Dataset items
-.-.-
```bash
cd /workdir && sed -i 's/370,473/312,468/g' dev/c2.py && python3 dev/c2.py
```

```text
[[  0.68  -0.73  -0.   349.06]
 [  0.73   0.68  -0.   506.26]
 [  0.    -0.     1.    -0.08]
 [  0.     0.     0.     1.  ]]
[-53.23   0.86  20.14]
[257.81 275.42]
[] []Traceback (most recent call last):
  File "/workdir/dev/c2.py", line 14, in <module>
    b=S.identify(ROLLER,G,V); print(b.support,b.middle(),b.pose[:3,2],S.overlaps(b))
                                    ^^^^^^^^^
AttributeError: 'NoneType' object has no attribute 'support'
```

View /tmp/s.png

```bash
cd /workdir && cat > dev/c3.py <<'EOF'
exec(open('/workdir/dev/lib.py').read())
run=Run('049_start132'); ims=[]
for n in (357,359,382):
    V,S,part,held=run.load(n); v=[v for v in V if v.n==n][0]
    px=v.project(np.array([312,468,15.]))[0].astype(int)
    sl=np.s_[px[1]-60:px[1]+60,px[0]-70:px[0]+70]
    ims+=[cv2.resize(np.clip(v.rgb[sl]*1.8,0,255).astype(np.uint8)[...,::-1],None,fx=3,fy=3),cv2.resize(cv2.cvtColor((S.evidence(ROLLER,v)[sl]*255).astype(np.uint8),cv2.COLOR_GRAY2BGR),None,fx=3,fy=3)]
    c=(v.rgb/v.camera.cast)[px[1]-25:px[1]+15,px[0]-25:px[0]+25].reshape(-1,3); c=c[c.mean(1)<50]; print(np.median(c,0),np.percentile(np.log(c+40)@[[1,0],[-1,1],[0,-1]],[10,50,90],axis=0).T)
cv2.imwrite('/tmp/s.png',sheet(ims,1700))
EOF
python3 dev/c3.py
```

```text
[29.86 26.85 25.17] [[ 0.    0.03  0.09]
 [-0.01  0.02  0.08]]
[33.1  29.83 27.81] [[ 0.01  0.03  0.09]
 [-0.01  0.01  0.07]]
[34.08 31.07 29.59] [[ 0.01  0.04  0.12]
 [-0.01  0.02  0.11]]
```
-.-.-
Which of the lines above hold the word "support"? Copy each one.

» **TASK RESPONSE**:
    b=S.identify(ROLLER,G,V); print(b.support,b.middle(),b.pose[:3,2],S.overlaps(b))
AttributeError: 'NoneType' object has no attribute 'support'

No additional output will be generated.